The way forward in assuaging the situation is to intensify public campaign against the routine or over the counter use of chloroquine and hydroxychloroquine for the prevention of COVID-19. All community pharmacists must adhere strictly to this recommendation and seize the opportunity to educate patients on methods of preventing the spread of the disease such as regular hand washing with soap under tap water, the use of alcohol-based sanitizers with alcohol concentration not less than 60% v/v, eating balanced diet, resting well, and reducing stress [23] rather than self-medicating with chloroquine and hydroxychloroquine in the bid to prevent the disease.

Doctors must also ensure that only patients diagnosed with COVID-19 are given prescriptions for these medicines. This will require that laboratory tools are made available in all health institution to facilitate diagnosis as continual empirical treatment could lead to resistance of virus to the medicines.

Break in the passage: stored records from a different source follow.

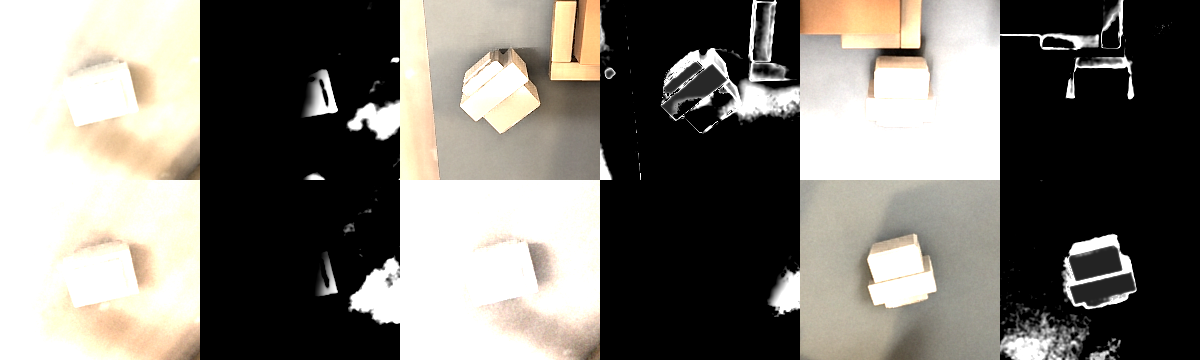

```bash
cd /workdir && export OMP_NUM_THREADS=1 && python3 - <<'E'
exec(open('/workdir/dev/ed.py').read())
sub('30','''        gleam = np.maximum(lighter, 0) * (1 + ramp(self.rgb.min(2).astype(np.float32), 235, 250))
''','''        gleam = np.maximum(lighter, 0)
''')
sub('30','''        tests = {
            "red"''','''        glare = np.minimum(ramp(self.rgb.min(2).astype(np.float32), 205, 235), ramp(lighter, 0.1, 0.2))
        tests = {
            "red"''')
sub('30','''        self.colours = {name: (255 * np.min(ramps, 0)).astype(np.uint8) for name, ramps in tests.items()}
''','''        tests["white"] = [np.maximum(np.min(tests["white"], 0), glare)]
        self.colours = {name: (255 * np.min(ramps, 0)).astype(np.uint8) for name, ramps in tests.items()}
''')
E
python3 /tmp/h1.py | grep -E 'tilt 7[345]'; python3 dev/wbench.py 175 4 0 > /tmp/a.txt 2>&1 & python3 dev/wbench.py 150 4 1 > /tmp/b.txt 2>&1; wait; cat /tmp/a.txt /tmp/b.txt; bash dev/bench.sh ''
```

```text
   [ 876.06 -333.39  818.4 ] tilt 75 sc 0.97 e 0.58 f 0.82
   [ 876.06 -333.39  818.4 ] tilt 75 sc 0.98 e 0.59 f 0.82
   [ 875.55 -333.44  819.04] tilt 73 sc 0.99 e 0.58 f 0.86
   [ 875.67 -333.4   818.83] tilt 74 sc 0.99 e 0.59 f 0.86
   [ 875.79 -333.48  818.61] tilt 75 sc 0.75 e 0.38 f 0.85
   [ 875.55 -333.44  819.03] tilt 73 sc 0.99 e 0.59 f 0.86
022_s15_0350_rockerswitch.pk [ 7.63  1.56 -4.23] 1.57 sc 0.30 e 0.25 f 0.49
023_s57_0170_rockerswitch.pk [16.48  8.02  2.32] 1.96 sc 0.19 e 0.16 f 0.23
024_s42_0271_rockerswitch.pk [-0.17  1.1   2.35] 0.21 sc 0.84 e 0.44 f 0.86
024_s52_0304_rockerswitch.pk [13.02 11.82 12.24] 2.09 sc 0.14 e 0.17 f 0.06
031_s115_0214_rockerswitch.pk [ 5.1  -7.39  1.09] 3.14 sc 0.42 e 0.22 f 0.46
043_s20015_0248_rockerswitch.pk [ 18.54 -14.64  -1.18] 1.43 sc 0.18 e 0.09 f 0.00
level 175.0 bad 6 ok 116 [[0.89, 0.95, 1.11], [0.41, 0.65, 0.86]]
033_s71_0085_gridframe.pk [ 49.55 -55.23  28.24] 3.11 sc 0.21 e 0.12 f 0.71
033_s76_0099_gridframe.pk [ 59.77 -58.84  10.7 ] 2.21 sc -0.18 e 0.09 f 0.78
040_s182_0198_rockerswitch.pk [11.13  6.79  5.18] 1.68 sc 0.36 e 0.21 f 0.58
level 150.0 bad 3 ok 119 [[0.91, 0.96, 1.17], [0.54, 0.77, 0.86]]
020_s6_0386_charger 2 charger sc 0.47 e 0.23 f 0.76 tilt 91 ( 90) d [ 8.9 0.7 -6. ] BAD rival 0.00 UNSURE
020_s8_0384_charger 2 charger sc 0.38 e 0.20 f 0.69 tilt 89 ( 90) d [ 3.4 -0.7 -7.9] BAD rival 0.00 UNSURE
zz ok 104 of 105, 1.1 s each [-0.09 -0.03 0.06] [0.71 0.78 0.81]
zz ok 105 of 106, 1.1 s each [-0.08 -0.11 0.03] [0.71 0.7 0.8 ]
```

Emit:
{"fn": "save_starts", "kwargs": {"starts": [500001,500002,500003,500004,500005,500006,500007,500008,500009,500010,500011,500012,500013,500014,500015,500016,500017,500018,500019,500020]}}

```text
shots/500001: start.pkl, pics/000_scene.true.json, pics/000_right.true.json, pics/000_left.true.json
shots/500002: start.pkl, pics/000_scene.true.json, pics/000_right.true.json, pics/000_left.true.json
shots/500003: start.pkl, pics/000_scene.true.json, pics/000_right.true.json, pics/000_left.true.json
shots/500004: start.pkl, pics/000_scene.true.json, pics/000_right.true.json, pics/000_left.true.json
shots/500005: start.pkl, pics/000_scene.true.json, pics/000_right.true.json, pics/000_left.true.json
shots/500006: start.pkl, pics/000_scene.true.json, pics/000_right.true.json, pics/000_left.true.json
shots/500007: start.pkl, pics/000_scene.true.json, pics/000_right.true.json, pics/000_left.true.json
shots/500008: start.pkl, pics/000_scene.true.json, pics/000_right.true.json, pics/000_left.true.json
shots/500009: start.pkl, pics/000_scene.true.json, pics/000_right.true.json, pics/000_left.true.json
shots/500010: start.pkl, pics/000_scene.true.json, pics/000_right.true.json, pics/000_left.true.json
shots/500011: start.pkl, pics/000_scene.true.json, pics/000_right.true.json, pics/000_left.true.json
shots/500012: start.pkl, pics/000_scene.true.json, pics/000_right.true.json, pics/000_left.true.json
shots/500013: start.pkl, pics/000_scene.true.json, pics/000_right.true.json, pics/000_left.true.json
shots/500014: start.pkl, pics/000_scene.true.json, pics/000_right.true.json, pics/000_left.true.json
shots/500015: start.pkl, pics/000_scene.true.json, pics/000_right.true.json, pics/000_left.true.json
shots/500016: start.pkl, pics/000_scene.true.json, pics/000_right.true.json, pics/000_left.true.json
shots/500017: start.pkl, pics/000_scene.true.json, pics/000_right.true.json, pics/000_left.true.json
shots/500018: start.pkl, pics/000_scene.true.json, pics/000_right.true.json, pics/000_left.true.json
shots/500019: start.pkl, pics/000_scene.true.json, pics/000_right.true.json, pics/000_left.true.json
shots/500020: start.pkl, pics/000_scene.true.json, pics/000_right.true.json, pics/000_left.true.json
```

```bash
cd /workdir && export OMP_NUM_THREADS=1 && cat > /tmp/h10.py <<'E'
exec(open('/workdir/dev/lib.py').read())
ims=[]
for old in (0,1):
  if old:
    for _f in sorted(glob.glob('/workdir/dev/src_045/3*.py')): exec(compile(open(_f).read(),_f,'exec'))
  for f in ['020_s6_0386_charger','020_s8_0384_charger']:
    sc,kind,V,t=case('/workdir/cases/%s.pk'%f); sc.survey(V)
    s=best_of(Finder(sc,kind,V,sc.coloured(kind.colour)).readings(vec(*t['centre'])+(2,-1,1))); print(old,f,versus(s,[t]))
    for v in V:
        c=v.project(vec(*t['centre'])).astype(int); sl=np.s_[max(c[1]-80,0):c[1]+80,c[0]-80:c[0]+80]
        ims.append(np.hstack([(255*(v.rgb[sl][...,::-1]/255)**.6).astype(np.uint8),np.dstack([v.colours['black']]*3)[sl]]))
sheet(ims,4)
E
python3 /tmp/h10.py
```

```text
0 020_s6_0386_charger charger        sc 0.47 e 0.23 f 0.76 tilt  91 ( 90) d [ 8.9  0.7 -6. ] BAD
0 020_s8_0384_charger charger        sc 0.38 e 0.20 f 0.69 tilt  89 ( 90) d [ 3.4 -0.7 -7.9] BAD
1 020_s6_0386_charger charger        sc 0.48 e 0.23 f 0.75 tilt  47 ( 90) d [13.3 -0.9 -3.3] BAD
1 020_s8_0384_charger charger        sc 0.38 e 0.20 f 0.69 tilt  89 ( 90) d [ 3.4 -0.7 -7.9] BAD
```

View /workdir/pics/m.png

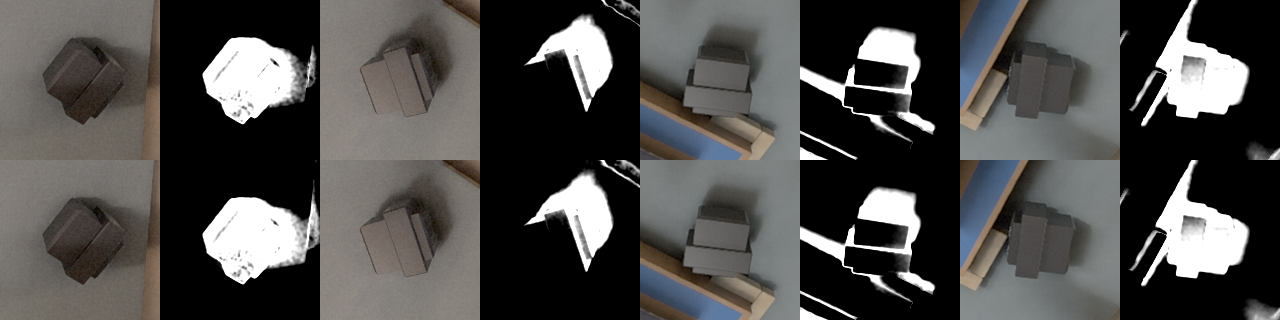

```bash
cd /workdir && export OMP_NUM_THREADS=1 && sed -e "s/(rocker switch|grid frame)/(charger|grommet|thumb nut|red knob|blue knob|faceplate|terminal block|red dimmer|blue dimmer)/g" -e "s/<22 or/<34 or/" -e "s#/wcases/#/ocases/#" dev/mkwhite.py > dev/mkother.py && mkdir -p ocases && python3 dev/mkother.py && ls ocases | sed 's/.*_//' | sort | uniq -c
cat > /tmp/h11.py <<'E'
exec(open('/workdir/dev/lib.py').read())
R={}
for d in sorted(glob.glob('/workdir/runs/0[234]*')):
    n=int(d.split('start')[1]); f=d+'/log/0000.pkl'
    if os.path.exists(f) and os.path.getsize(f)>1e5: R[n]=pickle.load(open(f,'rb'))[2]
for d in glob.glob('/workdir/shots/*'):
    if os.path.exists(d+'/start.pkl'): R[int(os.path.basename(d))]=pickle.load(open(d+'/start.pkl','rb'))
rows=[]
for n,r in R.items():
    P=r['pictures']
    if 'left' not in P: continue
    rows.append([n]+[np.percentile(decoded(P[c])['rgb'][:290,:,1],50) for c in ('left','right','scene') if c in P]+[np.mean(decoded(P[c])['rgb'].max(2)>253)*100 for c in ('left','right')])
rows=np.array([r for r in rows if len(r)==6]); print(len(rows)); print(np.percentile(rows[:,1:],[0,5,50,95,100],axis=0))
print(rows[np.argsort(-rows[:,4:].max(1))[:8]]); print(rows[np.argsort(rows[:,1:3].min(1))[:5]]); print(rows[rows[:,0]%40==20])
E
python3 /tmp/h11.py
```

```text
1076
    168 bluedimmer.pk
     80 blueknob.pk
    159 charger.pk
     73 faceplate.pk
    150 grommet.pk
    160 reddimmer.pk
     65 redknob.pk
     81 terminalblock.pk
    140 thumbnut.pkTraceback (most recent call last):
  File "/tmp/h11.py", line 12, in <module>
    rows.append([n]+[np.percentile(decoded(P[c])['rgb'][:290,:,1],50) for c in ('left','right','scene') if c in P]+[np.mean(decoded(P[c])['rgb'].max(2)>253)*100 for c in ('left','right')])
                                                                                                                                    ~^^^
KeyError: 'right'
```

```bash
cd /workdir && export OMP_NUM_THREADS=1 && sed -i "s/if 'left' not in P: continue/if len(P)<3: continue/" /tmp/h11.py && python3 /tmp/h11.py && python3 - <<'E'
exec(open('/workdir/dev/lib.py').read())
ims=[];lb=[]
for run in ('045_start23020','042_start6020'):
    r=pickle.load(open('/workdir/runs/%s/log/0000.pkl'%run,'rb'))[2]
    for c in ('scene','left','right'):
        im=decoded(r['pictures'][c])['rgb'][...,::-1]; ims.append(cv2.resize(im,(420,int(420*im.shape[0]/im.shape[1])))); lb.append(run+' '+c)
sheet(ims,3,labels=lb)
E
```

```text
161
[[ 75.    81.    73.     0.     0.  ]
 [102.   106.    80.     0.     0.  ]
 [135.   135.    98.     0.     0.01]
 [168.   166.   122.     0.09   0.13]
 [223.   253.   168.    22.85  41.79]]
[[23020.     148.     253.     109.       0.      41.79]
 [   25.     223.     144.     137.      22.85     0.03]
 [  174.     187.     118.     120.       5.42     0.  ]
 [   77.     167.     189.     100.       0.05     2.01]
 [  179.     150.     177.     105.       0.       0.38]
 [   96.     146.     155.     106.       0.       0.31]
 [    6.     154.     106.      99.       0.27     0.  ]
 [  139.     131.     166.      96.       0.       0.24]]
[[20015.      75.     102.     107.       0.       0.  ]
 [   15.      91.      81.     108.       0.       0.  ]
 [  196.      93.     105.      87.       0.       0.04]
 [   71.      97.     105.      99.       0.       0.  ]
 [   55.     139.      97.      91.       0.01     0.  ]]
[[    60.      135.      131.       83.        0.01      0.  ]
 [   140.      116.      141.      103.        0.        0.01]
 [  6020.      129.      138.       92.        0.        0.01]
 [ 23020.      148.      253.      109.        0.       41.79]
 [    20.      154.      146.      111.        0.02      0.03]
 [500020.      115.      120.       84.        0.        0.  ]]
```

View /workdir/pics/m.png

Lastly, regulation of these medicines must be strengthened and enforced. In sub-Saharan Africa for instance, drug regulation has been very challenging over the years. Unapproved border trade of pharmaceuticals and drug counterfeiting resulting from high demand must be vigorously checked through the collaborative efforts of drug regulatory and security agencies. This could save patients from taking sub-standard medicines and consuming medicines they do not really need.

Conclusion

In conclusion, as COVID-19 continues to spread and efforts are being made to flatten the infection curve, the general population must be monitored and educated on indiscriminate medication use in an attempt to prevent the virus from infecting human hosts. They must be made aware that current medicines are served on prescription basis at hospitals and COVID-19 isolation and treatment centers and are not for COVID-19 prevention. Rather, they must be educated on approved methods of preventing the spread of the virus recommended by the WHO. In spite of the global panic to quickly resolve the COVID-19 pandemic, scientists must be vigilant and ensure rational medicine use while repurposing old remedies.